On the internet, in the newspapers and in private discussion I have heard people agonise over who replaces Gani. I beg to disagree. I do not  think  we need another Gani or a hero in the mould of Gani. The individual action will not take us anywhere in this country. We all have to get off our butts and get on the street and demand change, positive change. Why do we always think others will come and do our jobs for us, solve our problems for us? If we all had come out in the 1980s and 90s and said look, we are not going to take this; if we had not left people like Gani, Beko, Soyinka and Enahoro, Aka Bashorun, Balarabe Musa, Abubarkar Umar to do the fighting for us, we probably would have found a solution to this myriad of problems confronting us today. So the idea of some people somewhere stepping into Gani’s shoes does not arise. I’d love a situation whereby we’ll resolve collectively that we are tired of this whole mess and that we want a change in this country. So, it’s left for Nigerians to demand for change. If they are not ready, too bad for them. Gani has done his own as an individual. He has completed his mission. He has satisfied his conscience and he has gone home to rest and his work is there for everybody, who believes that his ideals were noble enough to borrow from.


The truth is that the rank of committed human right campaigners is shrinking and quickly, too. We no longer have the kind of elements we had in the 1980s and 1990s. We’ve lost so many. Aka-Bashorun, the mercurial lawyer and human rights activist; Beko, ever fearless and courageous, are also gone; Fela is gone. I mean, the only person actually left to say the truth is Wole Soyinka, and the day we lose him, this country will be in a mess.

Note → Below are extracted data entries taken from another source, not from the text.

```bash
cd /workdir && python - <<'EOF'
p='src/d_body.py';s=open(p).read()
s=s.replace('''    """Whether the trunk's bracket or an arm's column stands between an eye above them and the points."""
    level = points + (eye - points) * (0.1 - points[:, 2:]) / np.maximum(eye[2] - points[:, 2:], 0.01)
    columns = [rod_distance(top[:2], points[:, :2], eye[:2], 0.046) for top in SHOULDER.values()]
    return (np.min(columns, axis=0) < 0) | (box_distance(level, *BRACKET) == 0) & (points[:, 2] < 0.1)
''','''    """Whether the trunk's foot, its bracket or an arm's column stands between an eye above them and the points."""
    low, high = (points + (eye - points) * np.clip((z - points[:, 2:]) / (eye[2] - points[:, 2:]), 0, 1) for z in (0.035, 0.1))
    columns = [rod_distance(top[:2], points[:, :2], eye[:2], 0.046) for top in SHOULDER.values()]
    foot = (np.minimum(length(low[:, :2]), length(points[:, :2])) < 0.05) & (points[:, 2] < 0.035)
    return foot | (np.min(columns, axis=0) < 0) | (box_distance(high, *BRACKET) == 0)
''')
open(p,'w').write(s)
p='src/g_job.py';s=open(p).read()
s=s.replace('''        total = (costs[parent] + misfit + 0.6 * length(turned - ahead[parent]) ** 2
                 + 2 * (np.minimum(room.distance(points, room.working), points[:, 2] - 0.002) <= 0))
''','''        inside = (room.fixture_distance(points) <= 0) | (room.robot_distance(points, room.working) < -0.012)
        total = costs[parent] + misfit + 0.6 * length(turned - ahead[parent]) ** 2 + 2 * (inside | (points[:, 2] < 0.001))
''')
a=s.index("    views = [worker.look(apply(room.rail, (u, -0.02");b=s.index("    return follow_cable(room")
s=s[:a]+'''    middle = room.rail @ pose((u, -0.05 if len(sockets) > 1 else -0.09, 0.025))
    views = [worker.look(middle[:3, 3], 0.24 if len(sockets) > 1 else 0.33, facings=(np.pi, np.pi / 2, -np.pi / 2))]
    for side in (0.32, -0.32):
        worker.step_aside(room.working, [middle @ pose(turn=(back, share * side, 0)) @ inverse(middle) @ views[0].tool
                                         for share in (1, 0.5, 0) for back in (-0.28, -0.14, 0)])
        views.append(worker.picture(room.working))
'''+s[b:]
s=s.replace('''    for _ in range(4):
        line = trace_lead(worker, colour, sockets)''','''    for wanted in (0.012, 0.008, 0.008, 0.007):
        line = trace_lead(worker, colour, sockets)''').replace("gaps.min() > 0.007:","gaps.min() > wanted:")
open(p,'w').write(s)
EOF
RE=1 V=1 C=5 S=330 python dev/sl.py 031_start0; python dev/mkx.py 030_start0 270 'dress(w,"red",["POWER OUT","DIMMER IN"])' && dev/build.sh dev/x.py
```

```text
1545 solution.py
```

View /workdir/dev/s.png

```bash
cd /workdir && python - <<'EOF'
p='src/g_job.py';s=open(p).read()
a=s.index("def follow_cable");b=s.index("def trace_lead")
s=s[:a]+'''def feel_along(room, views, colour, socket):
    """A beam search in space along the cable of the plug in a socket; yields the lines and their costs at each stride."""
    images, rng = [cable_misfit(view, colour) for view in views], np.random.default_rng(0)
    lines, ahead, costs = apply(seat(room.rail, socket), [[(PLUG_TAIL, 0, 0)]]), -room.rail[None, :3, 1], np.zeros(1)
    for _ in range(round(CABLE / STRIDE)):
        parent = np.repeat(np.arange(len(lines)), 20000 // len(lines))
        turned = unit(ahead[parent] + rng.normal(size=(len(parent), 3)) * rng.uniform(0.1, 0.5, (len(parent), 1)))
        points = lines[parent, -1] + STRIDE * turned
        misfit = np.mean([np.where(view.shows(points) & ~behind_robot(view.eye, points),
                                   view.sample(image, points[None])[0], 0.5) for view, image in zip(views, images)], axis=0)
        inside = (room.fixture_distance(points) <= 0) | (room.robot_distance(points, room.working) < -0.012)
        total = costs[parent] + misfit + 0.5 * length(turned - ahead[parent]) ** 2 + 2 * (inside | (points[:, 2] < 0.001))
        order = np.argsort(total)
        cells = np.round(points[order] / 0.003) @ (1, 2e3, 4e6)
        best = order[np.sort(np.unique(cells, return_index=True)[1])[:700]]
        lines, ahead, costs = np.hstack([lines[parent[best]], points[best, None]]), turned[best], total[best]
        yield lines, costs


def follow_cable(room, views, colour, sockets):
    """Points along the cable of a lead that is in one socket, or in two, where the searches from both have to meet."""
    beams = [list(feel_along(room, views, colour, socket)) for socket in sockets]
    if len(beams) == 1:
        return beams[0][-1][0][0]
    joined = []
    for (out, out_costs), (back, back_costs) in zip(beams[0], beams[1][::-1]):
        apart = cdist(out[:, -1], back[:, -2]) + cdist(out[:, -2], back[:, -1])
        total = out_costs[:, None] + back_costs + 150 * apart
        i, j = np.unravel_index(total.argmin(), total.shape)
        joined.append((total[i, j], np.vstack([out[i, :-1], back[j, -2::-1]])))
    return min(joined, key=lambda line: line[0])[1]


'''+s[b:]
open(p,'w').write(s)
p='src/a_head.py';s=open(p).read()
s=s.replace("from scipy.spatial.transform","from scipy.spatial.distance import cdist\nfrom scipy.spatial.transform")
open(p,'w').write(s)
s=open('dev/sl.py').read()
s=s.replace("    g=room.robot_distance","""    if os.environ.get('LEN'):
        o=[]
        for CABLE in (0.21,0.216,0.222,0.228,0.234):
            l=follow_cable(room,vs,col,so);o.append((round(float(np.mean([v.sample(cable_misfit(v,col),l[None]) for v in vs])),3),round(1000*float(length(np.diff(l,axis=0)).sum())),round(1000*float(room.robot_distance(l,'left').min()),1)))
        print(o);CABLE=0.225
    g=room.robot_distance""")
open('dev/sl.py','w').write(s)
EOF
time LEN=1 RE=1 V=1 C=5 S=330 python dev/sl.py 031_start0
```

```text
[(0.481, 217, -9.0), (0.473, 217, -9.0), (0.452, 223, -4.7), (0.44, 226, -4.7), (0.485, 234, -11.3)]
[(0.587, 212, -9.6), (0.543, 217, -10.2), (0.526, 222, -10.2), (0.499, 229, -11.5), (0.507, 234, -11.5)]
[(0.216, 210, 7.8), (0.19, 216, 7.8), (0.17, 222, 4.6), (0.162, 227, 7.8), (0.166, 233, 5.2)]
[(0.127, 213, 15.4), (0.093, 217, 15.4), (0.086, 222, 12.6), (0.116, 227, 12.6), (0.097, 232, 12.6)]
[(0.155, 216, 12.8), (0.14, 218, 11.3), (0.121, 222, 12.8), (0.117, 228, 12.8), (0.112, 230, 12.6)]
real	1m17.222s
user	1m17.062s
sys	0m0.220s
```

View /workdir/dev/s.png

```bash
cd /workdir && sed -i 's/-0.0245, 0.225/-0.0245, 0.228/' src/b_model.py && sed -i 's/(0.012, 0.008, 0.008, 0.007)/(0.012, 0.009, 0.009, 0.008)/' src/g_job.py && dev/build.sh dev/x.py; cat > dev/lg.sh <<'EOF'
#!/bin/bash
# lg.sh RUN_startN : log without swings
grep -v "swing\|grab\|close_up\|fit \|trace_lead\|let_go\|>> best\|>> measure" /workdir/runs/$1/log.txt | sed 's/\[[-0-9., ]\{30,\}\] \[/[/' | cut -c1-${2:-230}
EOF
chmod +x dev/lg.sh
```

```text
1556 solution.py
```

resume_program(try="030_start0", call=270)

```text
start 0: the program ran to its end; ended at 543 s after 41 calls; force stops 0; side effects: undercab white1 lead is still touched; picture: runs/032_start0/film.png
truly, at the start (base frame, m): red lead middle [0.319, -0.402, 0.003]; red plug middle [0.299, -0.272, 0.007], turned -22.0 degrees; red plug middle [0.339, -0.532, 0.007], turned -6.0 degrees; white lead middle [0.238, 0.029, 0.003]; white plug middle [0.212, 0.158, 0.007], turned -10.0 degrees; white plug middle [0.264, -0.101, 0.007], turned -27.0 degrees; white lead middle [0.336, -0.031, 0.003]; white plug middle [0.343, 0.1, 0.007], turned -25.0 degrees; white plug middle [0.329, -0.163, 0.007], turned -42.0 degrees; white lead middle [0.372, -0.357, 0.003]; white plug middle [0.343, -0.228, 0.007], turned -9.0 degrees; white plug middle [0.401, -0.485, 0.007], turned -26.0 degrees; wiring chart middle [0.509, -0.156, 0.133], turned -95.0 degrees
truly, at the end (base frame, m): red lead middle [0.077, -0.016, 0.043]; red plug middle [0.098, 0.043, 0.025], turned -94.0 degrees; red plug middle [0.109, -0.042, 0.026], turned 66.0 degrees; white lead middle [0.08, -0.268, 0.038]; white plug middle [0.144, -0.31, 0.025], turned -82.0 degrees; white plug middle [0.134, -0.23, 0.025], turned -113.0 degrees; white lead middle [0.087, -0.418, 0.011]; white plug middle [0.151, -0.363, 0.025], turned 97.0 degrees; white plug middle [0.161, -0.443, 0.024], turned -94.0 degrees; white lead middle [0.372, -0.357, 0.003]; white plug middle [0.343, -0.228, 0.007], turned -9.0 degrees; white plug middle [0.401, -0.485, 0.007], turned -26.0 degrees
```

Talking about that generation of Nigerians who committed their lives to the struggle without looking back, without being opportunistic, I mean, you take a Gani, Tai Solarin, Soyinka, Fela Anikulapo-Kuti, Beko Ransome Kuti, Ayodele Awojobi. Those are the elements. Now looking at the terrain in terms of who to follow, sincerely, the only person I can see is Wole Soyinka, and the man is above 75. That brings us back to my earlier thesis that the next stage of the struggle may not provide us with that individual to lead our onslaught on tyranny. We’ll all have to be at the barricades. It has to be a collective struggle because our generation and the generation behind us have not produced those kind of elements who we could say look, here is the Iroko that all the other trees will look up to. So, everybody will have to do his own little thing in his own corner, believing that it gathers up to become collective and probably change the country. If we fail to do that, too bad for Nigeria.


While it is sad that we lost him at this time, one will equally say that he has gone to have a deserved rest after all the struggle. This is one man that lived the life of ten men.